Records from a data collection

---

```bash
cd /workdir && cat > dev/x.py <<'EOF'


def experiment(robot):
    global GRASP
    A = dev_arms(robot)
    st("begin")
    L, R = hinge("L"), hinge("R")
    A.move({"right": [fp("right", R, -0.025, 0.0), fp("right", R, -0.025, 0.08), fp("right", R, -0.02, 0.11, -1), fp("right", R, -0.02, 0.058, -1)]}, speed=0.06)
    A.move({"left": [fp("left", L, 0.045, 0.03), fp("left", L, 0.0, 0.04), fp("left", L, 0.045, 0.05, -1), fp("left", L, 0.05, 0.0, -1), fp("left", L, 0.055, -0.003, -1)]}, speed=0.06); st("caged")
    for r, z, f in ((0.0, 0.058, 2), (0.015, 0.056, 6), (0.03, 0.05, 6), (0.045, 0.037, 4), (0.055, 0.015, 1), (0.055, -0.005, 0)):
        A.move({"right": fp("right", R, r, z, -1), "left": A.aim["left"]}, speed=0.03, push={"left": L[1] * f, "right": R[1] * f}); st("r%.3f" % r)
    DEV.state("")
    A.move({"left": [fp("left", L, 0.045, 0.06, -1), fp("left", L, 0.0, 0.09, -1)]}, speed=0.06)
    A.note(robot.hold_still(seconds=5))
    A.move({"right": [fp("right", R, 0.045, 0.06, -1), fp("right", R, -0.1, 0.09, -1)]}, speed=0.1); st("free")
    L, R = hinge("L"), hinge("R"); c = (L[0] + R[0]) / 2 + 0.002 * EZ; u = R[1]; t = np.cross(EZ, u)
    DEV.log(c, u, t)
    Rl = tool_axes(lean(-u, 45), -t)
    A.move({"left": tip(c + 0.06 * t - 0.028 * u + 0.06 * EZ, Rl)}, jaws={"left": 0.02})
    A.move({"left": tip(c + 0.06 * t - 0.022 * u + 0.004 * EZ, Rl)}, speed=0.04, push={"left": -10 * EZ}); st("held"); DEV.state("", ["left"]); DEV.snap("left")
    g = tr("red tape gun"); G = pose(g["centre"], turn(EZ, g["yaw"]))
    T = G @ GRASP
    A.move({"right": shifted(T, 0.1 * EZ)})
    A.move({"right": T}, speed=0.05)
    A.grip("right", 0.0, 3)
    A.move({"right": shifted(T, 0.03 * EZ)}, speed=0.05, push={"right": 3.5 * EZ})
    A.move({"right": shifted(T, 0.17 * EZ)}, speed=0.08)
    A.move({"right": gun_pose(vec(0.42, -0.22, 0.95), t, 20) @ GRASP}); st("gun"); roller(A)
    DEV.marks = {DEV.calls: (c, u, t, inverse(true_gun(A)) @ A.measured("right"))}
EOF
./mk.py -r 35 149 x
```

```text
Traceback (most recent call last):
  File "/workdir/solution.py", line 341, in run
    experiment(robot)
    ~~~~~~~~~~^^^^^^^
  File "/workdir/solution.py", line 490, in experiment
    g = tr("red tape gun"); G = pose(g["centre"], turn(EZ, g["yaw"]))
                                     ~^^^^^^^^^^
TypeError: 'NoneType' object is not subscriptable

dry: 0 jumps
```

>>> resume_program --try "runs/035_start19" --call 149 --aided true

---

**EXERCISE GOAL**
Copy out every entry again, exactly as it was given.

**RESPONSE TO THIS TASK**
```bash
cd /workdir && cat > dev/x.py <<'EOF'


def experiment(robot):
    global GRASP
    A = dev_arms(robot)
    st("begin")
    L, R = hinge("L"), hinge("R")
    A.move({"right": [fp("right", R, -0.025, 0.0), fp("right", R, -0.025, 0.08), fp("right", R, -0.02, 0.11, -1), fp("right", R, -0.02, 0.058, -1)]}, speed=0.06)
    A.move({"left": [fp("left", L, 0.045, 0.03), fp("left", L, 0.0, 0.04), fp("left", L, 0.045, 0.05, -1), fp("left", L, 0.05, 0.0, -1), fp("left", L, 0.055, -0.003, -1)]}, speed=0.06); st("caged")
    for r, z, f in ((0.0, 0.058, 2), (0.015, 0.056, 6), (0.03, 0.05, 6), (0.045, 0.037, 4), (0.055, 0.015, 1), (0.055, -0.005, 0)):
        A.move({"right": fp("right", R, r, z, -1), "left": A.aim["left"]}, speed=0.03, push={"left": L[1] * f, "right": R[1] * f}); st("r%.3f" % r)
    DEV.state("")
    A.move({"left": [fp("left", L, 0.045, 0.06, -1), fp("left", L, 0.0, 0.09, -1)]}, speed=0.06)
    A.note(robot.hold_still(seconds=5))
    A.move({"right": [fp("right", R, 0.045, 0.06, -1), fp("right", R, -0.1, 0.09, -1)]}, speed=0.1); st("free")
    L, R = hinge("L"), hinge("R"); c = (L[0] + R[0]) / 2 + 0.002 * EZ; u = R[1]; t = np.cross(EZ, u)
    DEV.log(c, u, t)
    Rl = tool_axes(lean(-u, 45), -t)
    A.move({"left": tip(c + 0.06 * t - 0.028 * u + 0.06 * EZ, Rl)}, jaws={"left": 0.02})
    A.move({"left": tip(c + 0.06 * t - 0.022 * u + 0.004 * EZ, Rl)}, speed=0.04, push={"left": -10 * EZ}); st("held"); DEV.state("", ["left"]); DEV.snap("left")
    g = tr("red tape gun"); G = pose(g["centre"], turn(EZ, g["yaw"]))
    T = G @ GRASP
    A.move({"right": shifted(T, 0.1 * EZ)})
    A.move({"right": T}, speed=0.05)
    A.grip("right", 0.0, 3)
    A.move({"right": shifted(T, 0.03 * EZ)}, speed=0.05, push={"right": 3.5 * EZ})
    A.move({"right": shifted(T, 0.17 * EZ)}, speed=0.08)
    A.move({"right": gun_pose(vec(0.42, -0.22, 0.95), t, 20) @ GRASP}); st("gun"); roller(A)
    DEV.marks = {DEV.calls: (c, u, t, inverse(true_gun(A)) @ A.measured("right"))}
EOF
./mk.py -r 35 149 x
```

```text
Traceback (most recent call last):
  File "/workdir/solution.py", line 341, in run
    experiment(robot)
    ~~~~~~~~~~^^^^^^^
  File "/workdir/solution.py", line 490, in experiment
    g = tr("red tape gun"); G = pose(g["centre"], turn(EZ, g["yaw"]))
                                     ~^^^^^^^^^^
TypeError: 'NoneType' object is not subscriptable

dry: 0 jumps
```

>>> resume_program --try "runs/035_start19" --call 149 --aided true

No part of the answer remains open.